All major client groups were net sellers, led by hedge funds, which posted “4th straight week of outflows, with rolling 4wk average outflows at record levels.”
Institutional clients were sellers for a third consecutive week, while private clients sold for the fifth time in seven weeks.
The bank noted that outflows were “chiefly in large caps after record large cap outflows the prior 2 weeks.” Clients also sold mid-caps but “bought small caps,” the only segment seeing inflows since Jackson Hole.
Sector trends were mixed, with BofA highlighting “continued Financials outflows” as clients sold stocks in five of 11 sectors, “led by Financials (7th week of outflows)” and Communication Services.
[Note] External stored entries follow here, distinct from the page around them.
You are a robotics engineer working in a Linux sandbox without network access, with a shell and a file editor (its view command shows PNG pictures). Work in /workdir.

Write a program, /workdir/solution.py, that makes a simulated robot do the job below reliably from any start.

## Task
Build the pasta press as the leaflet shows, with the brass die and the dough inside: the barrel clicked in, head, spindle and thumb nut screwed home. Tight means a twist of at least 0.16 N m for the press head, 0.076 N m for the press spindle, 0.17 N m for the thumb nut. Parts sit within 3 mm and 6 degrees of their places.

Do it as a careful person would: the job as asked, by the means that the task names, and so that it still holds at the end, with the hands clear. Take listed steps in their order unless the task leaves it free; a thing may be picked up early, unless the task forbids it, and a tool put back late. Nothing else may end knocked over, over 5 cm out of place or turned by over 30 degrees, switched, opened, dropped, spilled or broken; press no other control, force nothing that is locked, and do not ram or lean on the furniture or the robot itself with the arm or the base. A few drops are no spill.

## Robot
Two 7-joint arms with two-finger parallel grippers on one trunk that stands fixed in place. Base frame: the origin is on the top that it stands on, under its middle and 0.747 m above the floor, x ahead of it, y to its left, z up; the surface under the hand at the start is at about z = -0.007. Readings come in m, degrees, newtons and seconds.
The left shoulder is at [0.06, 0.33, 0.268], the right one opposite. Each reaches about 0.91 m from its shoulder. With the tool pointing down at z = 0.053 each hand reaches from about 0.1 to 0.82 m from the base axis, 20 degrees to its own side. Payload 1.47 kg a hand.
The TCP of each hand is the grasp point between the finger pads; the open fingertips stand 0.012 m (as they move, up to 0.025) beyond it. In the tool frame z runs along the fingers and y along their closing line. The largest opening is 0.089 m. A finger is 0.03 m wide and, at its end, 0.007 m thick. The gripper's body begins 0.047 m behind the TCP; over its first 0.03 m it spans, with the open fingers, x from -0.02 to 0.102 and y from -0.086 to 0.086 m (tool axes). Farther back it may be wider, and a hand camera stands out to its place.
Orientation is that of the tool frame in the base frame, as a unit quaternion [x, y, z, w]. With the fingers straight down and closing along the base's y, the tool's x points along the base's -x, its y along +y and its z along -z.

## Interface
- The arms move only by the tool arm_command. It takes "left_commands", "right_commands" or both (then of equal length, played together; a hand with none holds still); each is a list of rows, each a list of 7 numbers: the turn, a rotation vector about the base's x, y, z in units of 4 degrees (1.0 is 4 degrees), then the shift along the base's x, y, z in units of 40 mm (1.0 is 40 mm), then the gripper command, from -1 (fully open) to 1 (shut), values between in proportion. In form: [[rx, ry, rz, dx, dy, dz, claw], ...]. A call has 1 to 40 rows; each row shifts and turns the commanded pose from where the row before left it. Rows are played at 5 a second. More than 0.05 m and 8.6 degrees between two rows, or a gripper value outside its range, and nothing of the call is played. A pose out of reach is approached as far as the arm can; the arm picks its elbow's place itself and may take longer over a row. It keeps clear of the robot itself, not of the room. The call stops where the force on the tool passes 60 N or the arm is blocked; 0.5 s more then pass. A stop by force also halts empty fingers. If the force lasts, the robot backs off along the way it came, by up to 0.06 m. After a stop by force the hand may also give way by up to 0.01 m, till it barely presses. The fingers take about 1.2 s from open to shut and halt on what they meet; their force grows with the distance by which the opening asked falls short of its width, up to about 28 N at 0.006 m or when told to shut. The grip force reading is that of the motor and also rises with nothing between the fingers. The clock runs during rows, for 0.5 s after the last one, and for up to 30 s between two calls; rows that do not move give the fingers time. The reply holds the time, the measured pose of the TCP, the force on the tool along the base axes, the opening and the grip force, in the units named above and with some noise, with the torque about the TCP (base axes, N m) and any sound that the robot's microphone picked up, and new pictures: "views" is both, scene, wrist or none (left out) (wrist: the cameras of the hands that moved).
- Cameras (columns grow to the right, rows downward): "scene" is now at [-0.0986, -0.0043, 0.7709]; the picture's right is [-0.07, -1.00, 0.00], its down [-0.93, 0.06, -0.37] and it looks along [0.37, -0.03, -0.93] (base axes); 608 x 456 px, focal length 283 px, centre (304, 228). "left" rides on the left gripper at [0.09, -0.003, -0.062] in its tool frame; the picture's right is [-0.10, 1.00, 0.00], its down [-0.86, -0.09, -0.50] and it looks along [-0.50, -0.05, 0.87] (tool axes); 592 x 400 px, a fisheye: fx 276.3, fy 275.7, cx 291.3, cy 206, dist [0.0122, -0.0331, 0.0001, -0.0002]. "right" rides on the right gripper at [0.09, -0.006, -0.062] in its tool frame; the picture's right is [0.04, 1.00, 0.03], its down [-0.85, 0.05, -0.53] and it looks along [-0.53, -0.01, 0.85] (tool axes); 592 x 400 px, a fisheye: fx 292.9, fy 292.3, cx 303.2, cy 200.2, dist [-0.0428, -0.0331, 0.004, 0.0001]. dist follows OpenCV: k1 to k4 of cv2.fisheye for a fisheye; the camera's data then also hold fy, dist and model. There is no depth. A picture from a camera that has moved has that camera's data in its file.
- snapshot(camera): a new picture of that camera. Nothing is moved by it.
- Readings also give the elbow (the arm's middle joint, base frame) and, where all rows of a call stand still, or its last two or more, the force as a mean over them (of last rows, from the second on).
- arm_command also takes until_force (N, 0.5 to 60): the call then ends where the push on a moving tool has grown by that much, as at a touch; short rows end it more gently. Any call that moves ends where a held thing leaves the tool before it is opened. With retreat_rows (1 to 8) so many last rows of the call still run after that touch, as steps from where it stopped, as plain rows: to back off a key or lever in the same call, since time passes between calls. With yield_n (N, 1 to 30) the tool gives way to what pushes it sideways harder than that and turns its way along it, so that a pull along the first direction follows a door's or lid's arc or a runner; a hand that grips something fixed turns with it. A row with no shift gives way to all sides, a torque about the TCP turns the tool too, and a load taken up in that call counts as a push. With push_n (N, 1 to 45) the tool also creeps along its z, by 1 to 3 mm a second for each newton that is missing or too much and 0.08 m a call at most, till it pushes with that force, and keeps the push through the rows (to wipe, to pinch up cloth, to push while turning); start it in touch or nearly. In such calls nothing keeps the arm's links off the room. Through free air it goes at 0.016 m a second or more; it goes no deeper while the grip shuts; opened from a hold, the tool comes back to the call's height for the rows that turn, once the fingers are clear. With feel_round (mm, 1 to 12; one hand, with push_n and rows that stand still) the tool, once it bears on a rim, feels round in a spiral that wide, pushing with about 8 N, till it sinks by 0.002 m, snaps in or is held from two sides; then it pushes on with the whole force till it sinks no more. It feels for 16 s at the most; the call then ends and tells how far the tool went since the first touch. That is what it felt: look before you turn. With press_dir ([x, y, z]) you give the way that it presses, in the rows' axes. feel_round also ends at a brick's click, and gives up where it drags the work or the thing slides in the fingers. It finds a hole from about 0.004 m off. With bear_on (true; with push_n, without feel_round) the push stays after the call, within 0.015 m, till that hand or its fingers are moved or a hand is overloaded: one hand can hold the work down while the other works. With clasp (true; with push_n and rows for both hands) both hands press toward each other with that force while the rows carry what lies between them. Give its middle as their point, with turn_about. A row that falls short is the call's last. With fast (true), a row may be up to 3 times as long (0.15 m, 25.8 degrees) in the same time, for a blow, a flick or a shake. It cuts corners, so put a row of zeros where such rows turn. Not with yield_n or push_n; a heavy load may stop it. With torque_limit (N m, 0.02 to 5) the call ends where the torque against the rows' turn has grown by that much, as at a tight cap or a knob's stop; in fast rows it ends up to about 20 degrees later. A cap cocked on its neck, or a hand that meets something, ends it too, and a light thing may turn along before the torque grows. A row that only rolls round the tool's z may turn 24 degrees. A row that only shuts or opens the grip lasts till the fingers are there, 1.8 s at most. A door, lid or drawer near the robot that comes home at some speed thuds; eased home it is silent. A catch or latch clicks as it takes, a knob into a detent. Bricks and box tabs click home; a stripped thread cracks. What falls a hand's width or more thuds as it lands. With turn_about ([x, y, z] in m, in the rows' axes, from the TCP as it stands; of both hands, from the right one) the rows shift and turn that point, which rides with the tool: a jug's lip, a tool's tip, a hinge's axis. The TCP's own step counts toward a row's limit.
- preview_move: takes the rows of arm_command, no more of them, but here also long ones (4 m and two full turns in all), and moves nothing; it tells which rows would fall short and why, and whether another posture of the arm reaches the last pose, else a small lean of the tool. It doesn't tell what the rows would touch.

It added that “rolling 4-wk average Financials flows are the most negative since mid-November amid a weakening job market and investor concerns over credit.”
In contrast, “Tech saw the largest inflows, followed by Real Estate/Materials,” both of which have seen steady buying.
ETF flows also showed a shift in style preferences, as “clients bought Blend & Value ETFs vs. sold Growth ETFs for a 3rd week.”
BofA said its U.S. Strategy team recently “raised Health Care to overweight & lowered Utilities to underweight.”